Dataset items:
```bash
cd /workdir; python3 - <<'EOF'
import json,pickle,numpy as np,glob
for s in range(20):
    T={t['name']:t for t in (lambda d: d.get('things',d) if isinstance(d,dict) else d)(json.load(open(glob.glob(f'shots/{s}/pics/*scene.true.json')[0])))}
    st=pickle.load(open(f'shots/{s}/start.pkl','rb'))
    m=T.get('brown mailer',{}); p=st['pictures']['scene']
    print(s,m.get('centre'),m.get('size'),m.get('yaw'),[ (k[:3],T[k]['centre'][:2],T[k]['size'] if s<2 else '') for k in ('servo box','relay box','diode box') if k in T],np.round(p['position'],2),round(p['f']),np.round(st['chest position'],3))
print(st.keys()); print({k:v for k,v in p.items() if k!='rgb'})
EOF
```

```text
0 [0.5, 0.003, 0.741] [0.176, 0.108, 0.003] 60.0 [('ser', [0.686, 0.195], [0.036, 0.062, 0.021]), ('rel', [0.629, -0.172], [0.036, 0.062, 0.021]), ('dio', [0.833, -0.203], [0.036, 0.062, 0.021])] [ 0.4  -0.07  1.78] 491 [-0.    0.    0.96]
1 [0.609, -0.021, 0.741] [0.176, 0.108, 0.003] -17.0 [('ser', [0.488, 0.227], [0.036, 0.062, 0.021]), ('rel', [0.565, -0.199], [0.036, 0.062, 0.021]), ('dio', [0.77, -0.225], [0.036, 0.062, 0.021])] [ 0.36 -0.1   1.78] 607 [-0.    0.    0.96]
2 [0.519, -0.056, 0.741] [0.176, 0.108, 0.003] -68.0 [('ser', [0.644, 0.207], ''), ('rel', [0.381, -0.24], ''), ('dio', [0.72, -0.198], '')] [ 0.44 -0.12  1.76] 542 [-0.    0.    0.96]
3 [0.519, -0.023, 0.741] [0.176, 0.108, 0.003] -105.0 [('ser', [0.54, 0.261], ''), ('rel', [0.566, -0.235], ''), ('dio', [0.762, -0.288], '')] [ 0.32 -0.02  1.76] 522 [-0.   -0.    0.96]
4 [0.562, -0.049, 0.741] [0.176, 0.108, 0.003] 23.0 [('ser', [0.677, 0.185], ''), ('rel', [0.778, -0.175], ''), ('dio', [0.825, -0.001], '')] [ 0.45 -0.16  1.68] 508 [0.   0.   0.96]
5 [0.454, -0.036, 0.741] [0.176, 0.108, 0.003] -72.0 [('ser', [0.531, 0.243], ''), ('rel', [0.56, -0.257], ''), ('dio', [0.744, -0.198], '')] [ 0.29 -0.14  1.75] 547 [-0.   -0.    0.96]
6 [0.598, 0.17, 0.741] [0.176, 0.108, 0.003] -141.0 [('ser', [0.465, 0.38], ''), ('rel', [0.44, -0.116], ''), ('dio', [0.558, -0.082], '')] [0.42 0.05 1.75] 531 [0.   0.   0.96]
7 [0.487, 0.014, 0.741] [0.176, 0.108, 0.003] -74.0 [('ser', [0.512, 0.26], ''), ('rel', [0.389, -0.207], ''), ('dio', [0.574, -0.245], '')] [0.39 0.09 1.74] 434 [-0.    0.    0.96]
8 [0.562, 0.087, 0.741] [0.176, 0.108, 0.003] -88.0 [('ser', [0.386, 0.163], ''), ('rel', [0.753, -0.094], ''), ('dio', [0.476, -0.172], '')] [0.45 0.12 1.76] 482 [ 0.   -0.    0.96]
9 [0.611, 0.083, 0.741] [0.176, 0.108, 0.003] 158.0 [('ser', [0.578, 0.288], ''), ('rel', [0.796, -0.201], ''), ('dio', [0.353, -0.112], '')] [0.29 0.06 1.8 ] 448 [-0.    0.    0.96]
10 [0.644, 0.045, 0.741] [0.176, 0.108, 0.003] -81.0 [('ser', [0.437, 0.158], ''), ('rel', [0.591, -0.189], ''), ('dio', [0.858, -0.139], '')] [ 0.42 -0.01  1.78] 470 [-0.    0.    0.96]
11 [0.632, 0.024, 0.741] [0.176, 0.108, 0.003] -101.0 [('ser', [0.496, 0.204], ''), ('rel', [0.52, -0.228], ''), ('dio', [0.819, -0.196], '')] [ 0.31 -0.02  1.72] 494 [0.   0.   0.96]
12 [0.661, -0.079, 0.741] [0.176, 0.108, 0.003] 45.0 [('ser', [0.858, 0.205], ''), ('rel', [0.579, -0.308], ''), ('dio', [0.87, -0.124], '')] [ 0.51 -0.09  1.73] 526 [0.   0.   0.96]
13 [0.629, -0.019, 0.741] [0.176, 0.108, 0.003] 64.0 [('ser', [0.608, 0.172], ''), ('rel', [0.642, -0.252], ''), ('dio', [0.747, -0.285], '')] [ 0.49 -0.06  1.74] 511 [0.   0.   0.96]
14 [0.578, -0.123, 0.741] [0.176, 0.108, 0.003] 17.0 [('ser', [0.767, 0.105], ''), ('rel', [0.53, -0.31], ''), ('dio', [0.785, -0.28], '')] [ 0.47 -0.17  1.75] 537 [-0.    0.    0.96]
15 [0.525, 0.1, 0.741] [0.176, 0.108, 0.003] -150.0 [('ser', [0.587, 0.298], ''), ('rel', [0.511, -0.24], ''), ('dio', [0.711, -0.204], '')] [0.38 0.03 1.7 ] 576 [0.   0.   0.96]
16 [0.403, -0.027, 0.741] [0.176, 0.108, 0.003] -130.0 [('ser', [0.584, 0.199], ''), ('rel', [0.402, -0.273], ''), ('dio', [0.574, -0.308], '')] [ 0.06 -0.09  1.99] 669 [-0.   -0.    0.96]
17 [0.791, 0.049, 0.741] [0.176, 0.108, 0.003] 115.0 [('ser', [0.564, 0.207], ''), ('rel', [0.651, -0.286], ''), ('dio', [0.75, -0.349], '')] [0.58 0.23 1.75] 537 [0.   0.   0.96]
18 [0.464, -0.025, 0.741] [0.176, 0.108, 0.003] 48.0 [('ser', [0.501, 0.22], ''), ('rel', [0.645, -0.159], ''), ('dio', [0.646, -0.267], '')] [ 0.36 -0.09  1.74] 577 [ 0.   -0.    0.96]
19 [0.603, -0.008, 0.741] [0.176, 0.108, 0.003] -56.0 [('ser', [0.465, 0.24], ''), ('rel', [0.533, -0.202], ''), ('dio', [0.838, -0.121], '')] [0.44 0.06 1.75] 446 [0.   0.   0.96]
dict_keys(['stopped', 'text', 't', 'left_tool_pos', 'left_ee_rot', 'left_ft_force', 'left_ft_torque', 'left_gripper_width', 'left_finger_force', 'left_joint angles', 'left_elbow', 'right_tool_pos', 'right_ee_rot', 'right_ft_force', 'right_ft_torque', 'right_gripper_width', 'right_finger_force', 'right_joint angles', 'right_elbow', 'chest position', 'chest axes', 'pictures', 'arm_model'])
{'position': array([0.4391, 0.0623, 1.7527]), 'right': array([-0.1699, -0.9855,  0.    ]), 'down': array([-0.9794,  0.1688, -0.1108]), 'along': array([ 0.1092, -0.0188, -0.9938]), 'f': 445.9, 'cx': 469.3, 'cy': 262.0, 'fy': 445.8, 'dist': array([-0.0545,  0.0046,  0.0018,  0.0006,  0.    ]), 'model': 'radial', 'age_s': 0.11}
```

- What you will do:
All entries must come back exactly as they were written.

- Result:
```bash
cd /workdir; python3 - <<'EOF'
import json,pickle,numpy as np,glob
for s in range(20):
    T={t['name']:t for t in (lambda d: d.get('things',d) if isinstance(d,dict) else d)(json.load(open(glob.glob(f'shots/{s}/pics/*scene.true.json')[0])))}
    st=pickle.load(open(f'shots/{s}/start.pkl','rb'))
    m=T.get('brown mailer',{}); p=st['pictures']['scene']
    print(s,m.get('centre'),m.get('size'),m.get('yaw'),[ (k[:3],T[k]['centre'][:2],T[k]['size'] if s<2 else '') for k in ('servo box','relay box','diode box') if k in T],np.round(p['position'],2),round(p['f']),np.round(st['chest position'],3))
print(st.keys()); print({k:v for k,v in p.items() if k!='rgb'})
EOF
```

```text
0 [0.5, 0.003, 0.741] [0.176, 0.108, 0.003] 60.0 [('ser', [0.686, 0.195], [0.036, 0.062, 0.021]), ('rel', [0.629, -0.172], [0.036, 0.062, 0.021]), ('dio', [0.833, -0.203], [0.036, 0.062, 0.021])] [ 0.4  -0.07  1.78] 491 [-0.    0.    0.96]
1 [0.609, -0.021, 0.741] [0.176, 0.108, 0.003] -17.0 [('ser', [0.488, 0.227], [0.036, 0.062, 0.021]), ('rel', [0.565, -0.199], [0.036, 0.062, 0.021]), ('dio', [0.77, -0.225], [0.036, 0.062, 0.021])] [ 0.36 -0.1   1.78] 607 [-0.    0.    0.96]
2 [0.519, -0.056, 0.741] [0.176, 0.108, 0.003] -68.0 [('ser', [0.644, 0.207], ''), ('rel', [0.381, -0.24], ''), ('dio', [0.72, -0.198], '')] [ 0.44 -0.12  1.76] 542 [-0.    0.    0.96]
3 [0.519, -0.023, 0.741] [0.176, 0.108, 0.003] -105.0 [('ser', [0.54, 0.261], ''), ('rel', [0.566, -0.235], ''), ('dio', [0.762, -0.288], '')] [ 0.32 -0.02  1.76] 522 [-0.   -0.    0.96]
4 [0.562, -0.049, 0.741] [0.176, 0.108, 0.003] 23.0 [('ser', [0.677, 0.185], ''), ('rel', [0.778, -0.175], ''), ('dio', [0.825, -0.001], '')] [ 0.45 -0.16  1.68] 508 [0.   0.   0.96]
5 [0.454, -0.036, 0.741] [0.176, 0.108, 0.003] -72.0 [('ser', [0.531, 0.243], ''), ('rel', [0.56, -0.257], ''), ('dio', [0.744, -0.198], '')] [ 0.29 -0.14  1.75] 547 [-0.   -0.    0.96]
6 [0.598, 0.17, 0.741] [0.176, 0.108, 0.003] -141.0 [('ser', [0.465, 0.38], ''), ('rel', [0.44, -0.116], ''), ('dio', [0.558, -0.082], '')] [0.42 0.05 1.75] 531 [0.   0.   0.96]
7 [0.487, 0.014, 0.741] [0.176, 0.108, 0.003] -74.0 [('ser', [0.512, 0.26], ''), ('rel', [0.389, -0.207], ''), ('dio', [0.574, -0.245], '')] [0.39 0.09 1.74] 434 [-0.    0.    0.96]
8 [0.562, 0.087, 0.741] [0.176, 0.108, 0.003] -88.0 [('ser', [0.386, 0.163], ''), ('rel', [0.753, -0.094], ''), ('dio', [0.476, -0.172], '')] [0.45 0.12 1.76] 482 [ 0.   -0.    0.96]
9 [0.611, 0.083, 0.741] [0.176, 0.108, 0.003] 158.0 [('ser', [0.578, 0.288], ''), ('rel', [0.796, -0.201], ''), ('dio', [0.353, -0.112], '')] [0.29 0.06 1.8 ] 448 [-0.    0.    0.96]
10 [0.644, 0.045, 0.741] [0.176, 0.108, 0.003] -81.0 [('ser', [0.437, 0.158], ''), ('rel', [0.591, -0.189], ''), ('dio', [0.858, -0.139], '')] [ 0.42 -0.01  1.78] 470 [-0.    0.    0.96]
11 [0.632, 0.024, 0.741] [0.176, 0.108, 0.003] -101.0 [('ser', [0.496, 0.204], ''), ('rel', [0.52, -0.228], ''), ('dio', [0.819, -0.196], '')] [ 0.31 -0.02  1.72] 494 [0.   0.   0.96]
12 [0.661, -0.079, 0.741] [0.176, 0.108, 0.003] 45.0 [('ser', [0.858, 0.205], ''), ('rel', [0.579, -0.308], ''), ('dio', [0.87, -0.124], '')] [ 0.51 -0.09  1.73] 526 [0.   0.   0.96]
13 [0.629, -0.019, 0.741] [0.176, 0.108, 0.003] 64.0 [('ser', [0.608, 0.172], ''), ('rel', [0.642, -0.252], ''), ('dio', [0.747, -0.285], '')] [ 0.49 -0.06  1.74] 511 [0.   0.   0.96]
14 [0.578, -0.123, 0.741] [0.176, 0.108, 0.003] 17.0 [('ser', [0.767, 0.105], ''), ('rel', [0.53, -0.31], ''), ('dio', [0.785, -0.28], '')] [ 0.47 -0.17  1.75] 537 [-0.    0.    0.96]
15 [0.525, 0.1, 0.741] [0.176, 0.108, 0.003] -150.0 [('ser', [0.587, 0.298], ''), ('rel', [0.511, -0.24], ''), ('dio', [0.711, -0.204], '')] [0.38 0.03 1.7 ] 576 [0.   0.   0.96]
16 [0.403, -0.027, 0.741] [0.176, 0.108, 0.003] -130.0 [('ser', [0.584, 0.199], ''), ('rel', [0.402, -0.273], ''), ('dio', [0.574, -0.308], '')] [ 0.06 -0.09  1.99] 669 [-0.   -0.    0.96]
17 [0.791, 0.049, 0.741] [0.176, 0.108, 0.003] 115.0 [('ser', [0.564, 0.207], ''), ('rel', [0.651, -0.286], ''), ('dio', [0.75, -0.349], '')] [0.58 0.23 1.75] 537 [0.   0.   0.96]
18 [0.464, -0.025, 0.741] [0.176, 0.108, 0.003] 48.0 [('ser', [0.501, 0.22], ''), ('rel', [0.645, -0.159], ''), ('dio', [0.646, -0.267], '')] [ 0.36 -0.09  1.74] 577 [ 0.   -0.    0.96]
19 [0.603, -0.008, 0.741] [0.176, 0.108, 0.003] -56.0 [('ser', [0.465, 0.24], ''), ('rel', [0.533, -0.202], ''), ('dio', [0.838, -0.121], '')] [0.44 0.06 1.75] 446 [0.   0.   0.96]
dict_keys(['stopped', 'text', 't', 'left_tool_pos', 'left_ee_rot', 'left_ft_force', 'left_ft_torque', 'left_gripper_width', 'left_finger_force', 'left_joint angles', 'left_elbow', 'right_tool_pos', 'right_ee_rot', 'right_ft_force', 'right_ft_torque', 'right_gripper_width', 'right_finger_force', 'right_joint angles', 'right_elbow', 'chest position', 'chest axes', 'pictures', 'arm_model'])
{'position': array([0.4391, 0.0623, 1.7527]), 'right': array([-0.1699, -0.9855,  0.    ]), 'down': array([-0.9794,  0.1688, -0.1108]), 'along': array([ 0.1092, -0.0188, -0.9938]), 'f': 445.9, 'cx': 469.3, 'cy': 262.0, 'fy': 445.8, 'dist': array([-0.0545,  0.0046,  0.0018,  0.0006,  0.    ]), 'model': 'radial', 'age_s': 0.11}
```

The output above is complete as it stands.